Teto gazes at the cave drawings. I sense from his thoughts he doesn’t quite understand the art or purpose behind Lamar’s work, but he understands the fascination. The potential.
Lamar not like other wolves, he says.
“No, he wasn’t. Wolves don’t need heat or electricity. This was meant for people. He wanted to help people.”
Lamar stole the coils from Boshi’s surplus to build an engine to light The Derelicts. He died for it. Energy bleeds out of my fingers into the coils, springing them to life.
More lights, more people. More people, less woods.
I was right about the motive behind the murder. Just not about the killer. “Teto… where is – ”
Lamar’s engine rips out of my hands and smashes against the floor, casting the cave back into darkness. Teto growls at the dark, and then he slams hard into the wall.
I zip down my jacket. “I know you’re in here… Siski.”
An irritated growl rumbles through the cave. Yellow eyes flare in the dark, back the way we came.
I warned you, Star Walker.
I glance at Teto, unconscious on the ledge. “Lamar was coming to me, that night… he was coming to me with the engine.”
Wolves not help weak, Siski says. Weak left or killed.
“You killed him. You drained his energy, you’re…”
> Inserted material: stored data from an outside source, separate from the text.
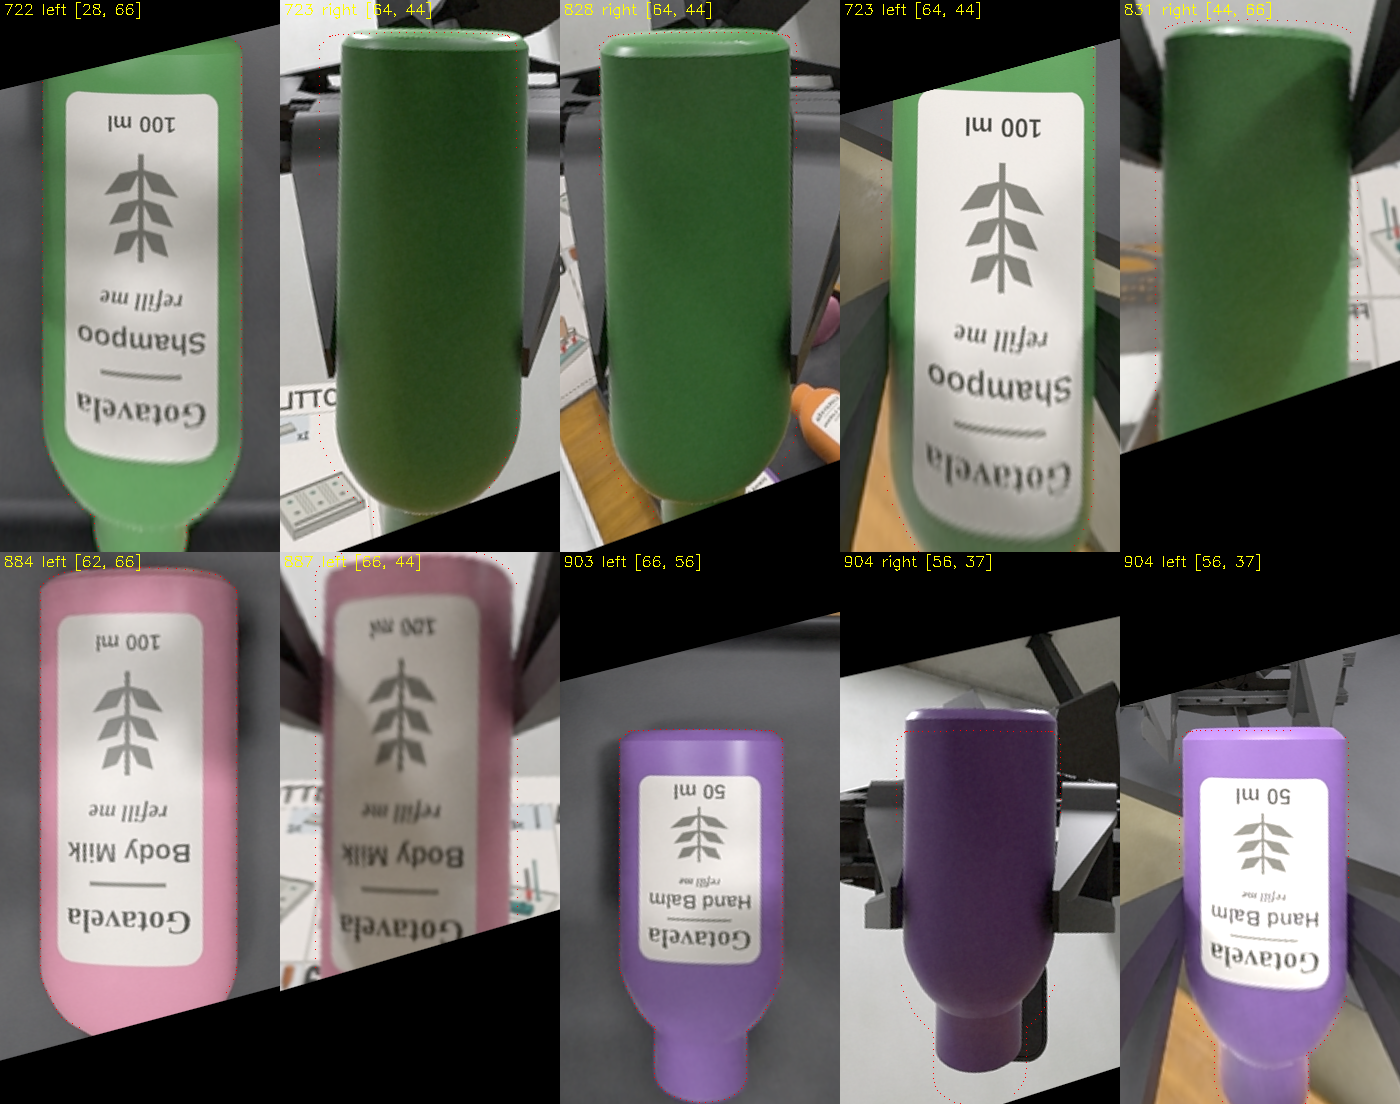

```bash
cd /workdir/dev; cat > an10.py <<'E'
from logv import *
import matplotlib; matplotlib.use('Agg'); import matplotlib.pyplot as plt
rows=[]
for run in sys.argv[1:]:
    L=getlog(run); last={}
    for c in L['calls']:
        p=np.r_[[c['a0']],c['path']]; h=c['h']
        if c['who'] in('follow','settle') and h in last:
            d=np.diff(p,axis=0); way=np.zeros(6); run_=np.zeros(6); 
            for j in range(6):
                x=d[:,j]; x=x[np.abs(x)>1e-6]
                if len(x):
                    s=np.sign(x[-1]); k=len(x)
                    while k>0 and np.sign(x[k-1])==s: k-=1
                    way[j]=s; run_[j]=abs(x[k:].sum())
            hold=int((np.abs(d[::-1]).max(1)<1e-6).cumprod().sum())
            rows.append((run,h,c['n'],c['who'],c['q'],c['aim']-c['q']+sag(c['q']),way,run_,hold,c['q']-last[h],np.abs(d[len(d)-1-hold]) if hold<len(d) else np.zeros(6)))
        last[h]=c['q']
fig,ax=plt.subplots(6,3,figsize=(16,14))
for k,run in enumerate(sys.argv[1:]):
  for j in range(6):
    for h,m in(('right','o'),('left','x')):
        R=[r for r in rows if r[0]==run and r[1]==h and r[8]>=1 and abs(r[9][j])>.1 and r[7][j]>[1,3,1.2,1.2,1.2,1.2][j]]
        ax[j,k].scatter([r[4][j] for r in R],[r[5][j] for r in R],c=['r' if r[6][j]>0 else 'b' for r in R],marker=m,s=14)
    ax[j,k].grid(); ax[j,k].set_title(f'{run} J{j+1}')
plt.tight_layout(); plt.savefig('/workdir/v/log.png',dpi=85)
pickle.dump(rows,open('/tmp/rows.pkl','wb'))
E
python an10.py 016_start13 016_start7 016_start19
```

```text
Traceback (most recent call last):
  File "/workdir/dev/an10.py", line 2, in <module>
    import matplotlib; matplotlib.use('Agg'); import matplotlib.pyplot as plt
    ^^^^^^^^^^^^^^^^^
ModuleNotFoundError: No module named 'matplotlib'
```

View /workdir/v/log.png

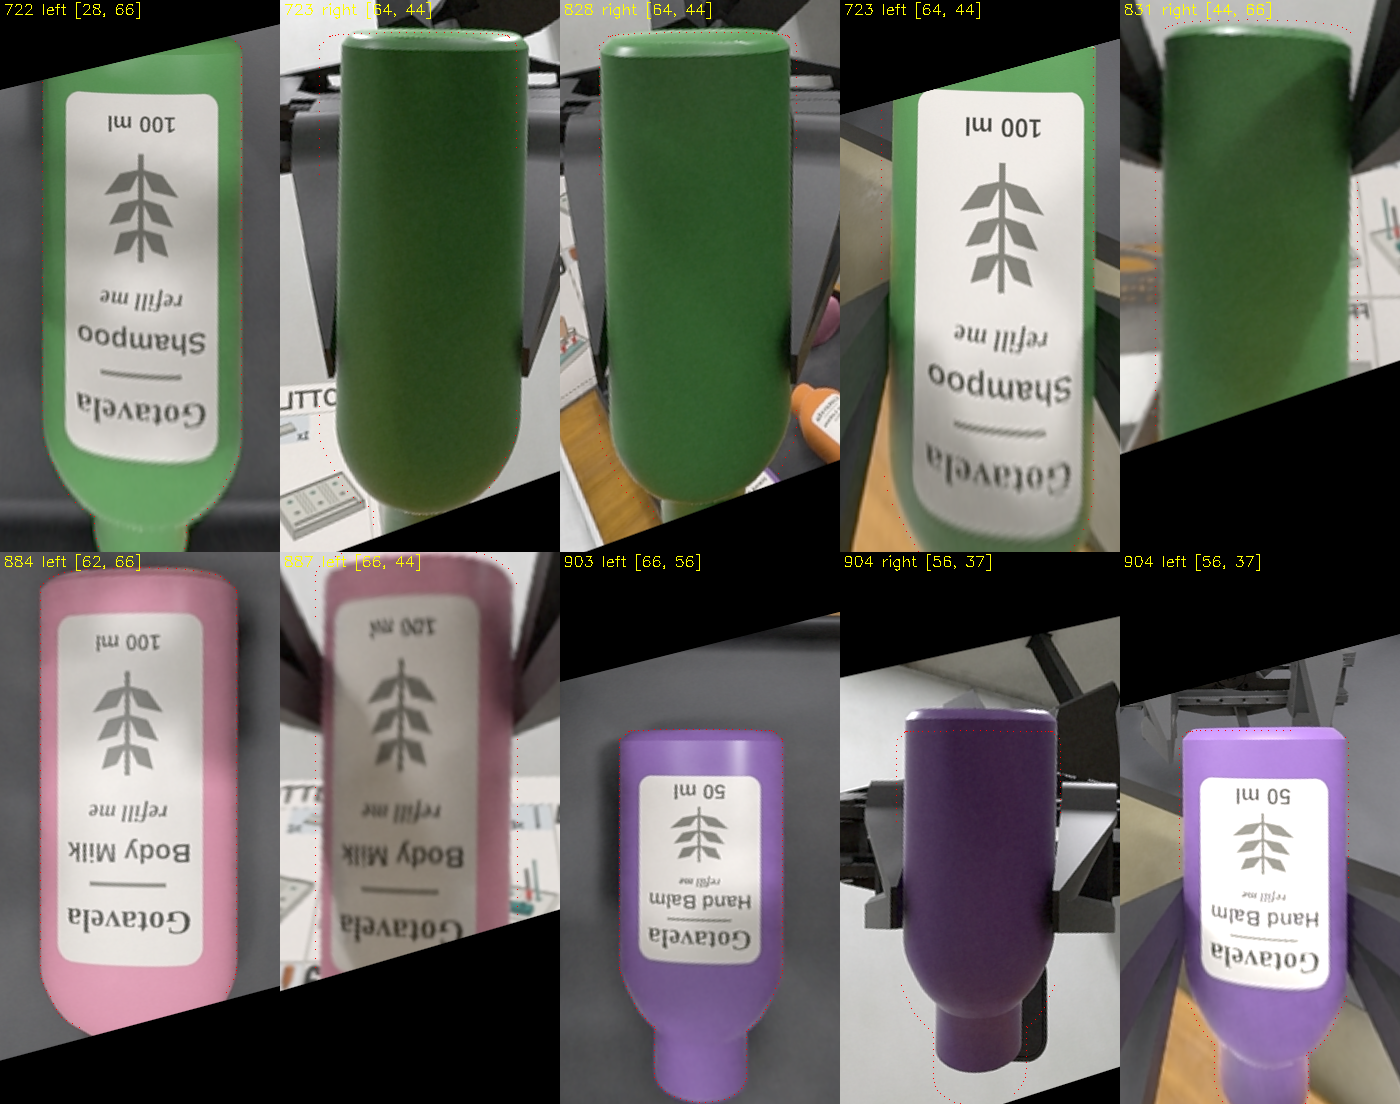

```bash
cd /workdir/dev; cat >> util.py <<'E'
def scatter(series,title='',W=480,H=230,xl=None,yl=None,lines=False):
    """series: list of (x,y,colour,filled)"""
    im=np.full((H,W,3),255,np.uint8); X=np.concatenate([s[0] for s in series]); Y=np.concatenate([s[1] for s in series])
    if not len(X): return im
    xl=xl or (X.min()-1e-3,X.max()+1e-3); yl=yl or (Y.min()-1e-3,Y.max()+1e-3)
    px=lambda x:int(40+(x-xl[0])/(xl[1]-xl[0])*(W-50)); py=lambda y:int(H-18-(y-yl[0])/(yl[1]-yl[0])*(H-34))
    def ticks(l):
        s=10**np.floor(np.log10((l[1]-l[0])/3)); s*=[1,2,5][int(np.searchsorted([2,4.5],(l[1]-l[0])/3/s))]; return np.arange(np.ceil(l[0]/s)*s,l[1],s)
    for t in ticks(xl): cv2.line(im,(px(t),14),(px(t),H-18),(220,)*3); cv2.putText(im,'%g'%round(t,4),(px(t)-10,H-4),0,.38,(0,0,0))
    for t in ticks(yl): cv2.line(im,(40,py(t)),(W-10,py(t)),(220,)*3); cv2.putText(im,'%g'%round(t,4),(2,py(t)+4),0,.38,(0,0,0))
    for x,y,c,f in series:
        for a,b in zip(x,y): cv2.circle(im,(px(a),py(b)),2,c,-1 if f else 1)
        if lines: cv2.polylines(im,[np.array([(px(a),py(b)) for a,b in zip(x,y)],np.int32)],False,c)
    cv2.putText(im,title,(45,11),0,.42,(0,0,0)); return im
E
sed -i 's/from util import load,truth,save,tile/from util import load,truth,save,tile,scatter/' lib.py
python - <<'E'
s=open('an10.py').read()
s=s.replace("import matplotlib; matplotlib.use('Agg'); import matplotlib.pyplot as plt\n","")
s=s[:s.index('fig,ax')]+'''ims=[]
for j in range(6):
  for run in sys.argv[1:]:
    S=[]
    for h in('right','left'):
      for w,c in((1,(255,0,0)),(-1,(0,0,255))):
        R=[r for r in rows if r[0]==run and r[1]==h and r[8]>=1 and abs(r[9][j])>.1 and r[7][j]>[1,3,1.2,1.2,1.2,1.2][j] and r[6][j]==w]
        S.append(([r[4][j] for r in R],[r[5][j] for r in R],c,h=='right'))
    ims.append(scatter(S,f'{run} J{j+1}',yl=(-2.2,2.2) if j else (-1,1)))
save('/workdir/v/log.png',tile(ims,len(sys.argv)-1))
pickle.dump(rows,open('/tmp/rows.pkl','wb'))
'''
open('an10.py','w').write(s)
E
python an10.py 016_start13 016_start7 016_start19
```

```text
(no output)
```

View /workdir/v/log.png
A vicious tug yanks me through the cave. I seize on the metal supports of the fake cave and plaster shreds behind me as I scratch to a stop halfway through. I scramble backwards, toward the other exit of the looping cave.
“You’re a vampire,” I say.
If you are, Siski says.
“You feed off mental energy somehow. Why?”
Siski immortal. Siski live forever.
“What about giving back to the Great Deer?”
Great Deer gives me life. I give many lives in return.
“You kill others to increase your life.”
Only the weak. Only the lost.
“Was Lamar weak?”
Lamar was soft. Lamar not respect where he came from. He like you, Star Walker. He forget himself.